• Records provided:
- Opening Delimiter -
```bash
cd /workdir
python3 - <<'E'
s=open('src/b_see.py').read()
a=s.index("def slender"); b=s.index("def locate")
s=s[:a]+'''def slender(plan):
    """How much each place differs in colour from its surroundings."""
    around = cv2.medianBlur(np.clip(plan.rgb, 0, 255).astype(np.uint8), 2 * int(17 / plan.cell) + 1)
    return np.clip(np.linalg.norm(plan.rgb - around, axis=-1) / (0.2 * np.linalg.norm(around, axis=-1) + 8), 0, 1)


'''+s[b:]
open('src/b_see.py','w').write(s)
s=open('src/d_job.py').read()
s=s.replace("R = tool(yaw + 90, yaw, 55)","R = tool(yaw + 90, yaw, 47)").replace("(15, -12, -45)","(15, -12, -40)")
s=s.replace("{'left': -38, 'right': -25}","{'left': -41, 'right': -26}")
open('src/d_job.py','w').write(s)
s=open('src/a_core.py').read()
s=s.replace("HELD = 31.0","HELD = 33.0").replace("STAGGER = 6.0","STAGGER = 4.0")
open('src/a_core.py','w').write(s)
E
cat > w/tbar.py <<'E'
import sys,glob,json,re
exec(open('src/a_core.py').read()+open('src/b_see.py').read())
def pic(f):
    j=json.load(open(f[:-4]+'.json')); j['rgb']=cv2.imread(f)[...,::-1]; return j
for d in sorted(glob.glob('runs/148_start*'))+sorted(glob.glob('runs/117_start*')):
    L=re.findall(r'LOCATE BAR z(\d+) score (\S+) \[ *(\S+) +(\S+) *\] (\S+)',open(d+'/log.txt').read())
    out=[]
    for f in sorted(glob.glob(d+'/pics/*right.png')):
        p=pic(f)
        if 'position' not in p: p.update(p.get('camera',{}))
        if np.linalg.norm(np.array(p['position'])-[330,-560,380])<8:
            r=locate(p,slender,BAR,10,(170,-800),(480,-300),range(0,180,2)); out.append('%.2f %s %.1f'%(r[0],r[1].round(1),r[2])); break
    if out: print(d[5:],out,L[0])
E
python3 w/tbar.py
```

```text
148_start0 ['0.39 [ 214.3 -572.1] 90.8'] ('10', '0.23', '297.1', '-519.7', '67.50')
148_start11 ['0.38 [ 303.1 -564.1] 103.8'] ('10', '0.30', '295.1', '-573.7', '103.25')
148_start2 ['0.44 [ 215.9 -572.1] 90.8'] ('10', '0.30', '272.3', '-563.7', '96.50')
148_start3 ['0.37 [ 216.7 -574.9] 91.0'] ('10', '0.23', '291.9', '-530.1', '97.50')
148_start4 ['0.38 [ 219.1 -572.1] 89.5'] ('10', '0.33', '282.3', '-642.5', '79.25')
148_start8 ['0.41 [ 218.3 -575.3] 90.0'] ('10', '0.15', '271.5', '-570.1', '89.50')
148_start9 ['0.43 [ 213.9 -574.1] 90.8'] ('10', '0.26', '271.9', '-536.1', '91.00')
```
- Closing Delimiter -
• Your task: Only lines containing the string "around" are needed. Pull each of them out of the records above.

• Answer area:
    around = cv2.medianBlur(np.clip(plan.rgb, 0, 255).astype(np.uint8), 2 * int(17 / plan.cell) + 1)
    return np.clip(np.linalg.norm(plan.rgb - around, axis=-1) / (0.2 * np.linalg.norm(around, axis=-1) + 8), 0, 1)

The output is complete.